Japan’s trade ministry says Seoul has undermined a “relationship of trust,” including export controls, with lax controls on re-exports to other countries. South Korea denies that, as meanwhile tensions have risen with some South Koreans calling for boycotts of Japanese products.

As a “public comment” period ended Wednesday, Japan’s trade minister Hiroshige Seko said Japan plans to go ahead and strip South Korea of its preferred status for export licensing. He said Seoul had failed to provide a convincing explanation to address Japan’s doubts that South Korean export controls are strict enough to prevent sensitive materials from potentially being misused.

Officials are studying opinions submitted to the government, but that’s largely a formality.

Chief Cabinet Secretary Yoshihide Suga has not confirmed reports the Cabinet will approve the plan as early as Aug. 2. If it does, the new rules would take effect on Aug. 23, forcing exporters to get licenses to sell a huge array of products ranging from alloys of aluminum to freeze dryers and vacuum pumps.

Approvals of such exports could take up to 90 days, slowing but not halting shipments. But ending South Korea’s “white country” status would also mean Japan could limit exports of any product on national security grounds.

The tighter approvals on the three items newly subject to licensing controls — fluorinated polyimides, photo resists and hydrogen fluoride — have had a limited impact, analysts say, because South Korean companies had at least 3-month stockpiles of the computer chips and displays that would be affected.

But the tightening controls are adding to uncertainty for technology manufacturers: According to IHS Markit, in 2018 Korean firms SK Hynix and Samsung Electronics supplied 61% of memory components used in various electronics, relying heavily on Japanese suppliers.

“If restrictions remain, Korean chipmakers’ production lines and therefore global semiconductor supply chains are likely to be disrupted.
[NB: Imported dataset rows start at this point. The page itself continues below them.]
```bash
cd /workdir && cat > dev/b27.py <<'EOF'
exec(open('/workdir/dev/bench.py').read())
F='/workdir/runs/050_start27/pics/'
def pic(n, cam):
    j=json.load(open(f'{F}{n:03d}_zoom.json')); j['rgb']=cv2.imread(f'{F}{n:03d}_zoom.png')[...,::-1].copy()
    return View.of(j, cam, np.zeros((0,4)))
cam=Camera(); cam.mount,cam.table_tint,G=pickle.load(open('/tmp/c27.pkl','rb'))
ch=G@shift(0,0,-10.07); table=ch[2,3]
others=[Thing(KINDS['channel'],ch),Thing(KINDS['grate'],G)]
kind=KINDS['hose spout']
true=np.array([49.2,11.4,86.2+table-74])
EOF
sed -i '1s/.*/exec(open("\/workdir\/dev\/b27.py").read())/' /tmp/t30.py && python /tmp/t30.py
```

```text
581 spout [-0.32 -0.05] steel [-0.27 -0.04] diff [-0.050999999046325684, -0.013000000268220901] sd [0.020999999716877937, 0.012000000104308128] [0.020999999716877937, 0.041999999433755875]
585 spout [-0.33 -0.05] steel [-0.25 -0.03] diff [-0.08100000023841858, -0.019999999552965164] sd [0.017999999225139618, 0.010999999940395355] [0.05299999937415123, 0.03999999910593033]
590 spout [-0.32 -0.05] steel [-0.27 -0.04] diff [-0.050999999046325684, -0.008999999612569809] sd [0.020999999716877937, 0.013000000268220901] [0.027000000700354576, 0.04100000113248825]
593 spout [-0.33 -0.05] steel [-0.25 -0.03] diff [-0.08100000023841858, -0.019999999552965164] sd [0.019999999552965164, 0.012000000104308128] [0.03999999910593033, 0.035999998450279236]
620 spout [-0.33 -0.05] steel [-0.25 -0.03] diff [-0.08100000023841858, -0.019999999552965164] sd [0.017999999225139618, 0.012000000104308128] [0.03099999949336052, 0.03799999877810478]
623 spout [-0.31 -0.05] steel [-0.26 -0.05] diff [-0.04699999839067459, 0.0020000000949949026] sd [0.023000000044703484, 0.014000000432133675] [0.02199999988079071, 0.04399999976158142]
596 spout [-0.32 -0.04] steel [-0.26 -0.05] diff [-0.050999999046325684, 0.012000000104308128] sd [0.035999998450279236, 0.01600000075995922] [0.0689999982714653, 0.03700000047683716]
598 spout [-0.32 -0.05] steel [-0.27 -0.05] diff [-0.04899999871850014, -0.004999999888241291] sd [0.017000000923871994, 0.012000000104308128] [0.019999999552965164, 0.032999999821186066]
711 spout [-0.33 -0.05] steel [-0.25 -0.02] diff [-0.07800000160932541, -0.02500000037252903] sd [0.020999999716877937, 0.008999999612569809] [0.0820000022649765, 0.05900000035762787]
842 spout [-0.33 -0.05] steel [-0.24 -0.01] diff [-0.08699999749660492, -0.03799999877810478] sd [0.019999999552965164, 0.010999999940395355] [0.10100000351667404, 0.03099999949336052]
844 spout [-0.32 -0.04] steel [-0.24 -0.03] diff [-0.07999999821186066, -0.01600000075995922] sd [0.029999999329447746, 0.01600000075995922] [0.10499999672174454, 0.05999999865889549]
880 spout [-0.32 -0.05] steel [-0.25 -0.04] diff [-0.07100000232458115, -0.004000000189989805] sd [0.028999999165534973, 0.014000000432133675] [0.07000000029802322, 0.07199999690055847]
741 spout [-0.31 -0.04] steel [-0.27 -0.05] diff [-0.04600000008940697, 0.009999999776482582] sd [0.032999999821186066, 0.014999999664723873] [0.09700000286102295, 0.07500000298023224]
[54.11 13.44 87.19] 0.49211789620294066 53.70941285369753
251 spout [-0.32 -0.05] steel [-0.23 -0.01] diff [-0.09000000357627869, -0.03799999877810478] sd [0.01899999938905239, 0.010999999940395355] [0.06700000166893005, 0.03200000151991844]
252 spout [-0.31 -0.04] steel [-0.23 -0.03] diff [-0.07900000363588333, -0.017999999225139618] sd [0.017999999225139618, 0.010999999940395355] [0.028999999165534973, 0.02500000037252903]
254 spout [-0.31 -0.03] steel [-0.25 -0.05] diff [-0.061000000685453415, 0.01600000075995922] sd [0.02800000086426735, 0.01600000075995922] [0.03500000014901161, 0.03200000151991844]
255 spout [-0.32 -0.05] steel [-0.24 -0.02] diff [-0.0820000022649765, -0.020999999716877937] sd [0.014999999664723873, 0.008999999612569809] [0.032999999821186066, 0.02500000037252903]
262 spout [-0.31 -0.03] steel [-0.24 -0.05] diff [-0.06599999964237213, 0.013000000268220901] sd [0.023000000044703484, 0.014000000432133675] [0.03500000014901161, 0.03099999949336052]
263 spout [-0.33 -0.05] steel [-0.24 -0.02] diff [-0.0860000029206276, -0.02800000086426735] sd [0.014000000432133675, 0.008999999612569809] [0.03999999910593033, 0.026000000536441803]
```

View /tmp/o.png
Korean chipmakers are major actors in global semiconductor supply chains,” Fitch Ratings said in a recent report.

“The restrictions threaten not only Korean companies but also companies from many other markets that take part in the global technology ecosystem,” it said.

Japanese companies are also already suffering from weaker demand.

Looking at the three sensitive materials already targeted, Japan supplies about 90% of the fluorinated polyimides, 90% of photoresists and 40% of hydrogen fluoride used by South Korean companies, Fitch said, citing the Korean International Trade Association.

For Tokyo Ohka Kogyo Co., a major Japanese semiconductor parts maker, the July 4 export measures have only affected a special type of EUV, or extreme ultraviolet wavelength, photoresists, so the impact has been limited, says company spokesman Takashi Ono.

But Ono said the tighter control on exports of hydrogen fluoride, an etching gas used in most semiconductor production process, is a bigger problem.

“Our concern is if that starts causing delays or halting our clients’ production lines,” he said. “But what can we do? There is nothing we can do.”

“It’s very unfortunate that the issue is mixed up with emotions,” Ono said. “We hope to keep our business stable, without being affected by the public sentiment between the two countries.”

Japan looks unlikely to reverse its plan to drop South Korea from its list.